Most critical services companies are struggling to secure their industrial internet of things (IIoT)/operational technology (OT) systems and acknowledge the need to invest more heavily in these areas, said a report from OT security company Barracuda Networks this week.
The firm surveyed 800 senior IT managers, senior IT security managers, and project managers responsible for IIoT/IoT security projects from a range of industries, including agriculture, biotechnology, construction, energy, government, healthcare and manufacturing.
The impetus for IIoT security is increasing as governments warn about threats against critical infrastructure from Russia. Companies are especially concerned about this current geopolitical situation, with 89% citing it as a factor.
Against this backdrop, 96% of respondents acknowledged the need to invest further in IIoT and OT security.
Barracuda’s State of Industrial Security 2022 report found that companies are running into problems when implementing IIoT/OT security projects, with 93% admitting failure. The biggest cause of failure was that technology took too long to implement, while expense was the second. Almost four in 10 companies also reported that no one in the organization had taken responsibility for the project.

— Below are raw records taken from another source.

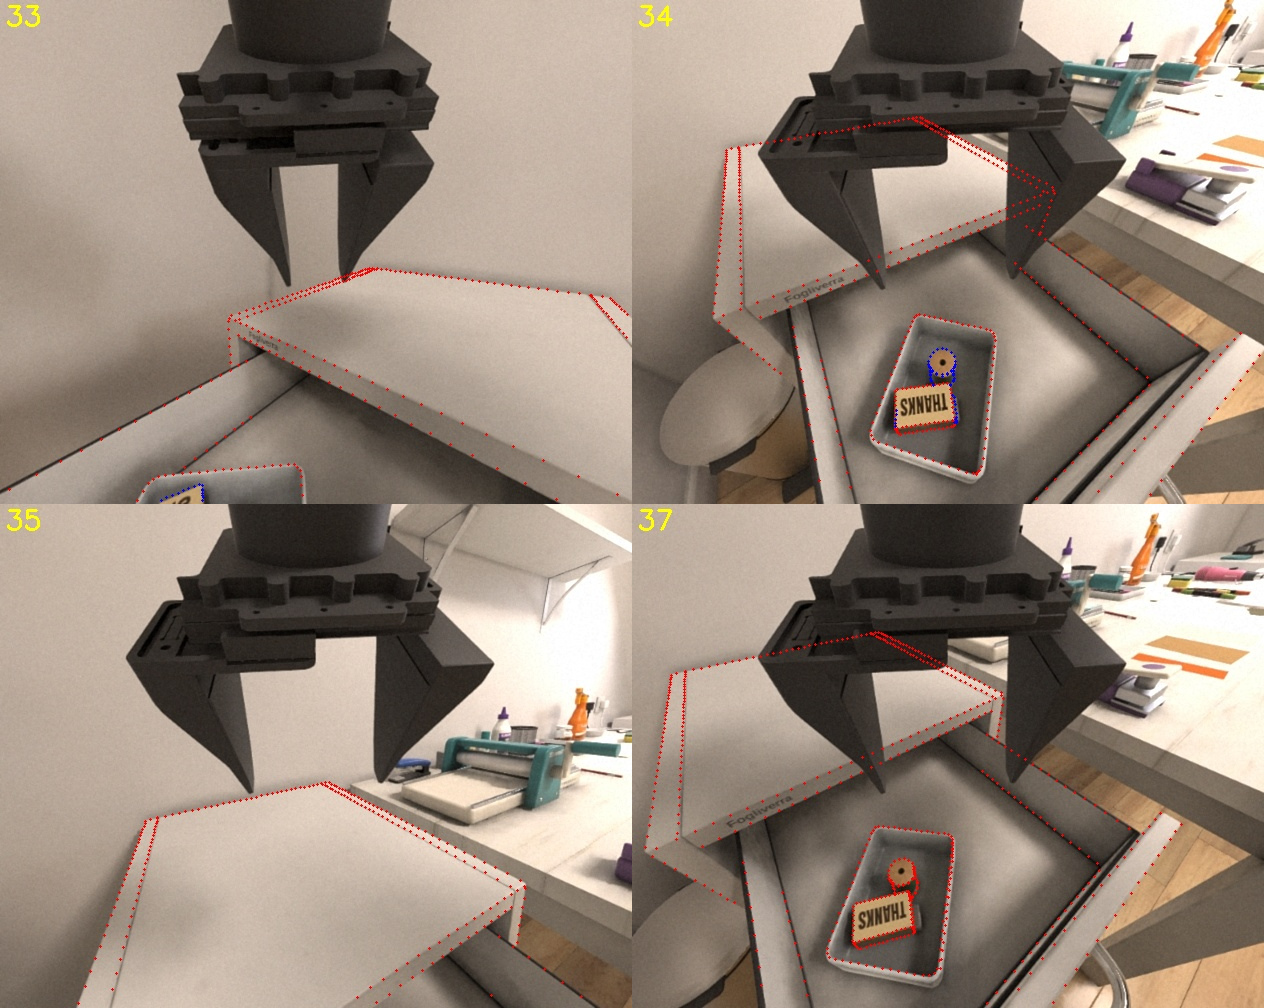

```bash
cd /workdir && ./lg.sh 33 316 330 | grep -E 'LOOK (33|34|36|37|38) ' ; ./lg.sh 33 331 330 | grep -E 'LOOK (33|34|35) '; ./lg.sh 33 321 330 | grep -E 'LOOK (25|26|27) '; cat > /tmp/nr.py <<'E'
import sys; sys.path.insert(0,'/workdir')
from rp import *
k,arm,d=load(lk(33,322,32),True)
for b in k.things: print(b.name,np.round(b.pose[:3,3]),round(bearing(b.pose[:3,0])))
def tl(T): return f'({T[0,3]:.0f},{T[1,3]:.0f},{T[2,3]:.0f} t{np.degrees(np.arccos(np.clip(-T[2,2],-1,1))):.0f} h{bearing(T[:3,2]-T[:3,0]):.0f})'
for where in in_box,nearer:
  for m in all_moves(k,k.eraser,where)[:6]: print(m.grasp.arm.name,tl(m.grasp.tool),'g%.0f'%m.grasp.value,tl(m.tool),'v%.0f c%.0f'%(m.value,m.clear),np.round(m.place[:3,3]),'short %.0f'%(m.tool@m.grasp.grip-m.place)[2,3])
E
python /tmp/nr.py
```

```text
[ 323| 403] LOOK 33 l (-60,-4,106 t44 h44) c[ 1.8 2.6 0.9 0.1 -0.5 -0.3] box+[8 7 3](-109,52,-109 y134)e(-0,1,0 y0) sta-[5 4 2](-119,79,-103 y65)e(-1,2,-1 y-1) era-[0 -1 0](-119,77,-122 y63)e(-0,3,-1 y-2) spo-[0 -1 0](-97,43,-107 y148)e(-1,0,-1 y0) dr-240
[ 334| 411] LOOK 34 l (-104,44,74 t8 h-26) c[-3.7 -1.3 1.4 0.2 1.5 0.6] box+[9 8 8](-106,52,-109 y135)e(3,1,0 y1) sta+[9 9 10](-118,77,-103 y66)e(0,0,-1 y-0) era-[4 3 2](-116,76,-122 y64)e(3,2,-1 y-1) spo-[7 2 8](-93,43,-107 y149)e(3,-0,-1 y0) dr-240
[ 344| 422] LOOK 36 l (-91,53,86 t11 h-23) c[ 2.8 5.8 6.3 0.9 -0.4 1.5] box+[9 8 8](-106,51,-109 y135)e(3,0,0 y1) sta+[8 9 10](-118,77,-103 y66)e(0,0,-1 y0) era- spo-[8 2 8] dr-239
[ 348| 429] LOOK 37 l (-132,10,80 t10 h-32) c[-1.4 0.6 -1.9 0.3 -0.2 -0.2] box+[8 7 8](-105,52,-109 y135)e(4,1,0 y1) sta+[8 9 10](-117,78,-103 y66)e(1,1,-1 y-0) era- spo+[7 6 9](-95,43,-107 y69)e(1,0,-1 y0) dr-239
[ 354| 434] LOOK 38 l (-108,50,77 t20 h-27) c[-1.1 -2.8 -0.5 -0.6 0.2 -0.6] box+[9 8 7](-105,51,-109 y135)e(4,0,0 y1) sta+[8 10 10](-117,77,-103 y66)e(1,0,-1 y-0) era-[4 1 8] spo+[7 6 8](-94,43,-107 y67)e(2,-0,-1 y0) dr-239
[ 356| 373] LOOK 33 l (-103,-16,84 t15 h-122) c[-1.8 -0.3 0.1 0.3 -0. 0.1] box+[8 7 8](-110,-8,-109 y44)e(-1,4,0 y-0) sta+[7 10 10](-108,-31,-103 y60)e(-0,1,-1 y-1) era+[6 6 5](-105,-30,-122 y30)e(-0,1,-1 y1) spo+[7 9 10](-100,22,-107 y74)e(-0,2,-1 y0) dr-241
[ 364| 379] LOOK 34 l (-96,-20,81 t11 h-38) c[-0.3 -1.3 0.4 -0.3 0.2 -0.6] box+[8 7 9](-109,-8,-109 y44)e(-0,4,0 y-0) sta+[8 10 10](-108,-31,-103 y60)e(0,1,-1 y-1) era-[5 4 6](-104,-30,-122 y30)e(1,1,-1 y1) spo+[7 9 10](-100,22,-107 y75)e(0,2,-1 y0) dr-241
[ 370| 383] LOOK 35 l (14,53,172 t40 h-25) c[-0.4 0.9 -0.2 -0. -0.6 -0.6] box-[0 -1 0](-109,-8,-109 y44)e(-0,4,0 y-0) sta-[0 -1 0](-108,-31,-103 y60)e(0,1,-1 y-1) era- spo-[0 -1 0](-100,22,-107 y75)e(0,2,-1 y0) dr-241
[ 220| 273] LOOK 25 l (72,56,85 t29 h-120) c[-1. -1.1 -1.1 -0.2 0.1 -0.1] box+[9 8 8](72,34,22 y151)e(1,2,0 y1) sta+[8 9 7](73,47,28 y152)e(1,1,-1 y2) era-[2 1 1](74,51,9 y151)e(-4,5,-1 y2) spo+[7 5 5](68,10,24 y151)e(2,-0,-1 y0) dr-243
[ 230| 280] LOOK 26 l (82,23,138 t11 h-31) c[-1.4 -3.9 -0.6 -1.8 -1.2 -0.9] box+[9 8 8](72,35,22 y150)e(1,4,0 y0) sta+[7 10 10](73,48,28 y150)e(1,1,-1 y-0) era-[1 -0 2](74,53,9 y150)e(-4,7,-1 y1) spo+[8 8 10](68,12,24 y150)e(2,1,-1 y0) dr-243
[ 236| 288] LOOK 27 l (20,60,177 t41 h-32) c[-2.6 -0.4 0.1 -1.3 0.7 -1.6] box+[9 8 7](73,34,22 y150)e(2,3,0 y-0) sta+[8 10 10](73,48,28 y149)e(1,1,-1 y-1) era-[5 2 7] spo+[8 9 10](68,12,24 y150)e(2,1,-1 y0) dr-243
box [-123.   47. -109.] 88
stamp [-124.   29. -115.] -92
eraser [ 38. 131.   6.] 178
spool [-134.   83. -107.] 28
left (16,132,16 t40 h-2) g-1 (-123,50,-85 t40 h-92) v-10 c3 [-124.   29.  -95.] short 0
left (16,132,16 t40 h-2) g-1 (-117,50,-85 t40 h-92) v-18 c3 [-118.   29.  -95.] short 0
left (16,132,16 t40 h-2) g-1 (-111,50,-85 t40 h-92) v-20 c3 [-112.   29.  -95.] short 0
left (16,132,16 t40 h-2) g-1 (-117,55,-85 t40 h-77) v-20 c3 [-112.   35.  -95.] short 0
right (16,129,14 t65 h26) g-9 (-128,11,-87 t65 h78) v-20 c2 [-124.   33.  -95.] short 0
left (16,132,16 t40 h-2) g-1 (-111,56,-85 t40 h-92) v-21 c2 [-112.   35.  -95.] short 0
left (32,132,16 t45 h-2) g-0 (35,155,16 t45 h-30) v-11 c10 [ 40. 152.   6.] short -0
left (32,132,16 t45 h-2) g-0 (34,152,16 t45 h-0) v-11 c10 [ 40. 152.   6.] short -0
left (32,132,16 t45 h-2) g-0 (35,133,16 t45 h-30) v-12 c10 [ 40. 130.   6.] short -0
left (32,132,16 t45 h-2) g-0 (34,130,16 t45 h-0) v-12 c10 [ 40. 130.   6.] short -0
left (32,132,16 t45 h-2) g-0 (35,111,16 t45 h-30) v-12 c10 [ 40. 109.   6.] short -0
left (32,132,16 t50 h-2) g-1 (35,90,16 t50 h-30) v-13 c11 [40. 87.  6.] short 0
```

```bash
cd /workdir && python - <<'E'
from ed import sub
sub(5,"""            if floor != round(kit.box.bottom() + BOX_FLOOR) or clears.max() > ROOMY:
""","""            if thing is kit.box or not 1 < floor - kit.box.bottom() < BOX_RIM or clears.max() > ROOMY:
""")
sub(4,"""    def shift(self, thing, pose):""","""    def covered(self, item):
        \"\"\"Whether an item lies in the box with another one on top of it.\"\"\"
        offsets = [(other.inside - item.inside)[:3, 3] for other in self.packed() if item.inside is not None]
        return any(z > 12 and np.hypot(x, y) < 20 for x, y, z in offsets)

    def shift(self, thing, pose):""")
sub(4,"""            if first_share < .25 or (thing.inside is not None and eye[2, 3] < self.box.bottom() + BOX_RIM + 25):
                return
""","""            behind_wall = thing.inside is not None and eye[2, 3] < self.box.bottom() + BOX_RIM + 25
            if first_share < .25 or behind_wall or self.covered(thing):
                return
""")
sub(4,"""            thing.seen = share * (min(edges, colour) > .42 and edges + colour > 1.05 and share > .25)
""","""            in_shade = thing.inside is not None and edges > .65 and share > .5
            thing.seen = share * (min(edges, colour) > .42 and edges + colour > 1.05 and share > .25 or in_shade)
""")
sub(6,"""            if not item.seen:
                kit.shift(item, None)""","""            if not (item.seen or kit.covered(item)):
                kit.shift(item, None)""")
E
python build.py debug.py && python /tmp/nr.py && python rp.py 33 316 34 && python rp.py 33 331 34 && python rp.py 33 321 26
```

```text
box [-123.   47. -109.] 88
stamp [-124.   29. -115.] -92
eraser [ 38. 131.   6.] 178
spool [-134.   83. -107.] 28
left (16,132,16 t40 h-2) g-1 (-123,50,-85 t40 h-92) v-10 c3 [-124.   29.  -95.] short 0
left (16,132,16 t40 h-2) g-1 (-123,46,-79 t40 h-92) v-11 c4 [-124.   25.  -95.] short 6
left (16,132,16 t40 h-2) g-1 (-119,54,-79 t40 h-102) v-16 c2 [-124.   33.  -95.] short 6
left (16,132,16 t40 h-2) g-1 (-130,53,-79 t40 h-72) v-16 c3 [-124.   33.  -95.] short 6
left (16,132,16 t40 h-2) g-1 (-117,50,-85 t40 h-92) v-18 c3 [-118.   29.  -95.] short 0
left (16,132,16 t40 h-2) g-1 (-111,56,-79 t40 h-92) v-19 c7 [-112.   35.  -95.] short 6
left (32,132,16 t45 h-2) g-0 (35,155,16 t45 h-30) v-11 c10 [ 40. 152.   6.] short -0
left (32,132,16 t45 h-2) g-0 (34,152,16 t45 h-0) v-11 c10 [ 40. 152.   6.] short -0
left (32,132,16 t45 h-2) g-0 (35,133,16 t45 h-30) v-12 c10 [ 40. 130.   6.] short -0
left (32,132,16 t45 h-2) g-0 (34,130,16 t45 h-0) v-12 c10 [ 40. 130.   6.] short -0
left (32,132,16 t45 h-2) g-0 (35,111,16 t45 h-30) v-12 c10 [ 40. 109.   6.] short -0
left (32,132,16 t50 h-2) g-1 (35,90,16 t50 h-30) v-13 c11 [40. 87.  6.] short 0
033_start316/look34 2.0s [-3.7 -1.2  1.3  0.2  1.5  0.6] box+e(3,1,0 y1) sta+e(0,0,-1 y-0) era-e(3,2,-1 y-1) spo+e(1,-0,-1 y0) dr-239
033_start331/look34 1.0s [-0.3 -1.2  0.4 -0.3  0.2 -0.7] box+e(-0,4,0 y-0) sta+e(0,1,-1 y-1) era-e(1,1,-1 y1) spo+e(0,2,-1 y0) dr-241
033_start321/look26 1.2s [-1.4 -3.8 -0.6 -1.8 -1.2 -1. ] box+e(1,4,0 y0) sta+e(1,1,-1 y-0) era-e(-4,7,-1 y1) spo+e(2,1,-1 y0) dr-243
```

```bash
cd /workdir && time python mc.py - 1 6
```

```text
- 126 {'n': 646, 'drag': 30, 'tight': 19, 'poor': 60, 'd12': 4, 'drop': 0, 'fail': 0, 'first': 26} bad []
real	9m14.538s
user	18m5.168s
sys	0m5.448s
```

The high failure rate doesn’t mean that these companies failed entirely at IIoT security, as there are often multiple such security projects in a single company. Overall, just under a third of companies had already implemented some IIoT/OT security projects, while 40% are currently completing at least one.
“The good news is attempts are being made and learned from to improve IoT/OT security,” commented Bud Broomhead, CEO at Viakoo. “Even if failed, projects help to show where an organization’s IoT/OT security barriers exist.”
More generally, 94% of organizations had experienced a security incident in the last 12 months. Almost nine in 10 of those that suffered an incident saw their operations affected for more than a day, while 23% were impacted for at least three days.
Web applications were the highest attack vector, at 42%, followed by the use of malicious external hardware or removable media like USB sticks, which affected 38% of respondents.